I do my best to explain that while it's ok to love me and feel safe with me, that I can never be her mom, she will only have one mom, and that her mom is just feeling some mixed up stuff that we are trying to get her help for, and that it will pass.
This is pretty much the approach I took with SD10-15.
If you watch the videos you will decide for yourself, however, I see how what I did may have unintentionally assisted with the alienation process at times.
For example:
If child is sad and looks stressed that she is breaking her bond with mom by bonding with me.
Before watching video, I say: I will never replace your mom, your mom is the most important and I acknowledge that she is very special to you and nothing will change that. (This really is what I would say, thinking the child would feel less stress with me and me being a good SM would eventually win over her mom's approach, by not stressing her)
Looking back, after watching the video: I now think that I was allowing the child to reinforce her need to uphold the alienation with those words. Because it focuses on the child's fear. And actually accidentally validates the child's need to uphold the disordered parents bond as primary and more important, which may lend to accidentally feeding the alienation.
(Now in all honesty, the videos don't explicitly give you detailed responses like this, so understand, this is coming from me and my interpretation.)
My New response after videos: I honestly don't know, I haven't gotten to practice as the r/s ended. However, I know the new message I would want to communicate would be:
1. Mom is safe and capable of caring for herself when you are not there, and will be the same mom when you return, she will not fall apart, she will be ok, and when we see her at drop off, look, she is still the same, always there for you no matter what (even if you bonded with us) (my thought with this is it puts the child back into the child role vs mom's caretaker. Idk if it works... .but it is what I came up with)
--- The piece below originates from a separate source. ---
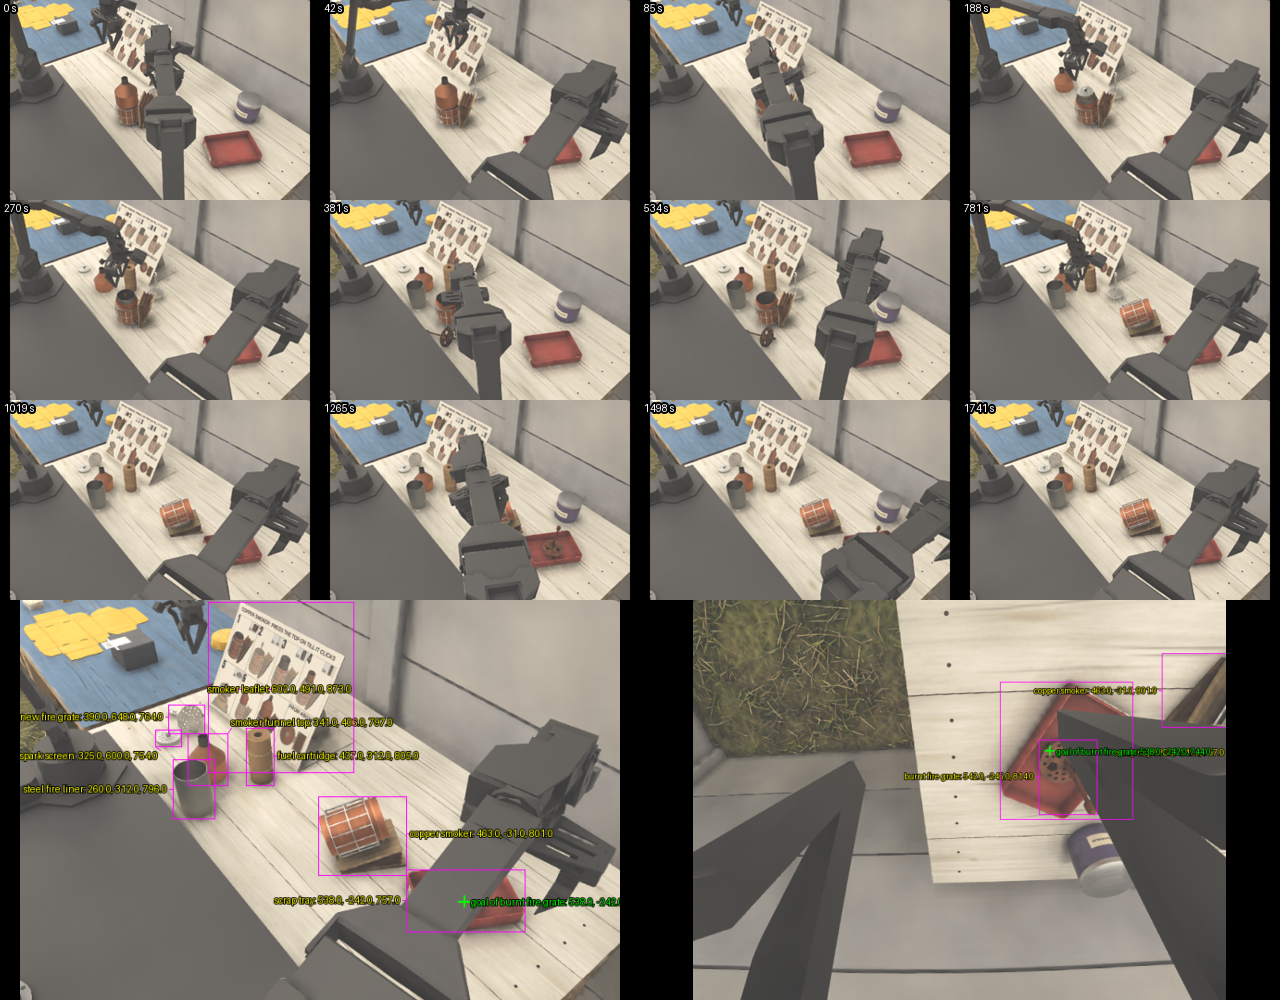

2. You are safe and ok to love us. I will always be loving and allow you to approach us for bonding and be open to it. All children want to bond to both of their parents, that is just what all kids do and feel, that is ok to feel. That is how I feel about my parents, and how bobby is etc.
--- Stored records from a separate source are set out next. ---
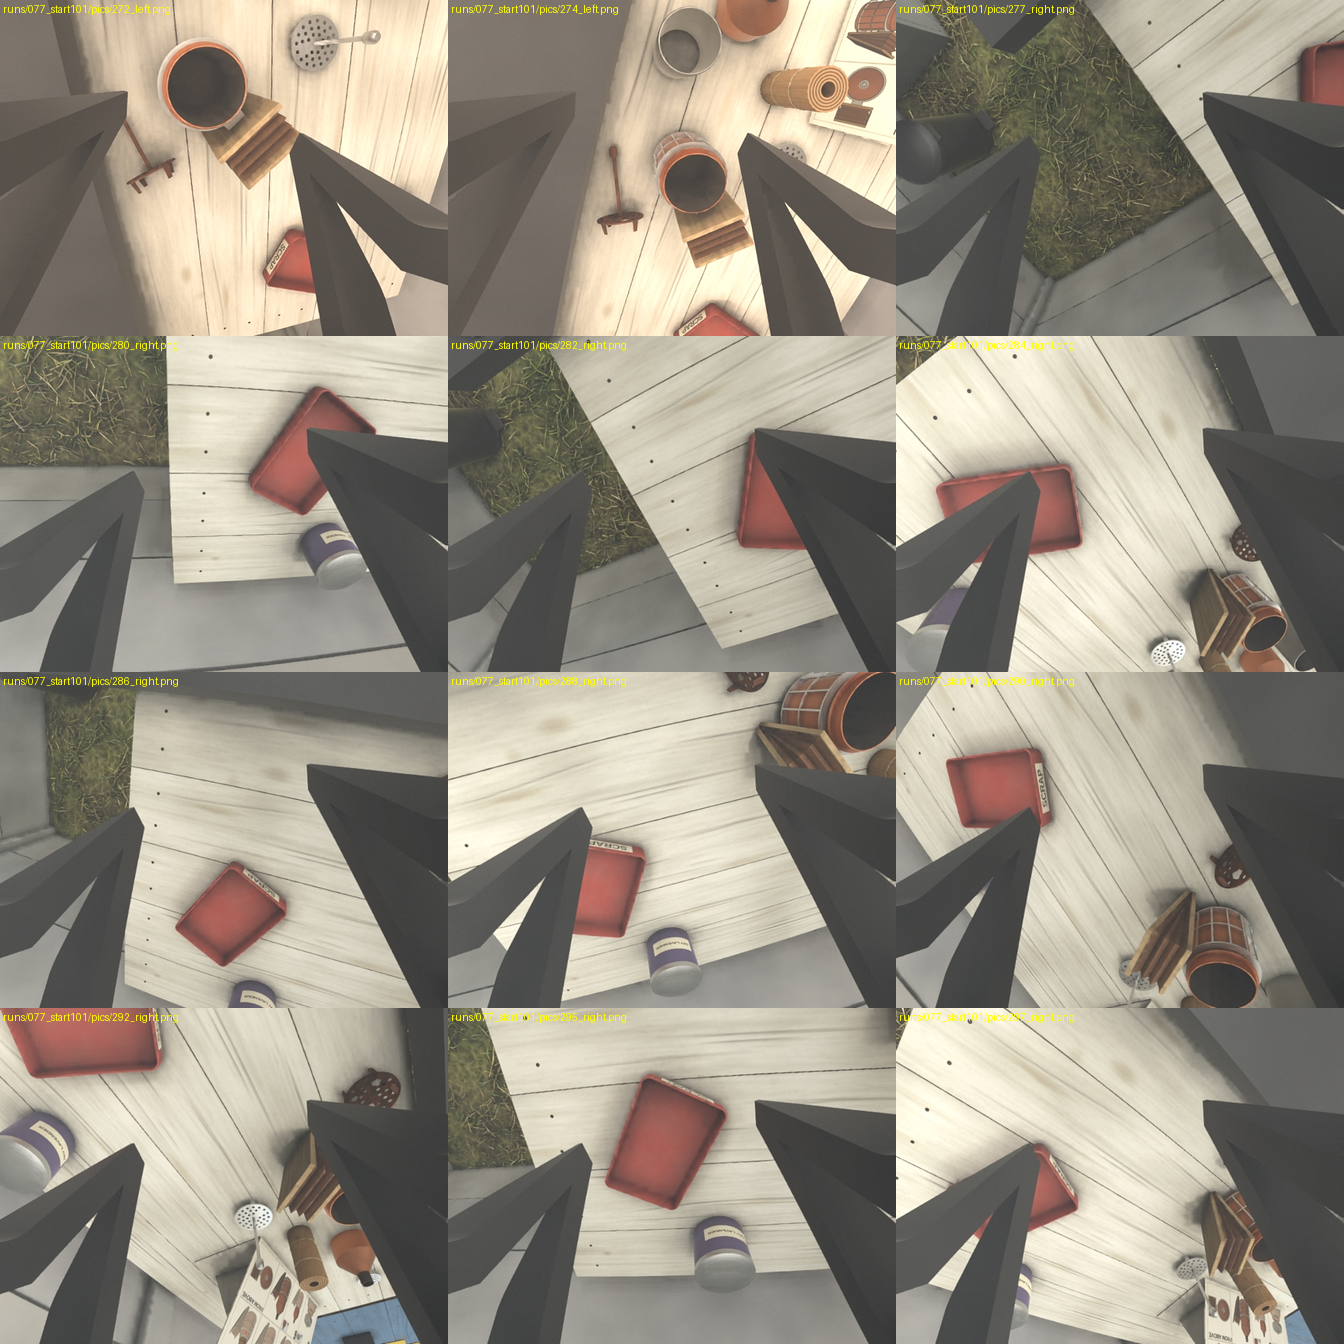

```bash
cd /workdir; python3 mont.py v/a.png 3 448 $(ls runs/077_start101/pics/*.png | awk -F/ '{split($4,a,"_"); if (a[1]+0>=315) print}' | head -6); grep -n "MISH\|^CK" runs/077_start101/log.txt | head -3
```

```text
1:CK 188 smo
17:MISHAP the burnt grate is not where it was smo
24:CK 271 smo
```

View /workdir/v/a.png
I think the idea of the child being afraid that SM is replacing mom, is more a fear of the typical experience of a child not in BPD dynamic. I think when a child is having this experience where they have communicated to the child that the child should hate us... .that we are addressing the wrong primary issue for the child and incorrectly treating this issue as if "it is normal" and actually unintentionally "minimizing and invalidating." But that is my current opinion after only recently watching the videos and adding my own understanding to it all. I'm just throwing my thoughts out there in case you watch the videos and leave with different thoughts about it all... .and to openly dialogue both for and against an approach, as I never had the opportunity to get that far and would like to have my thoughts clearer around this.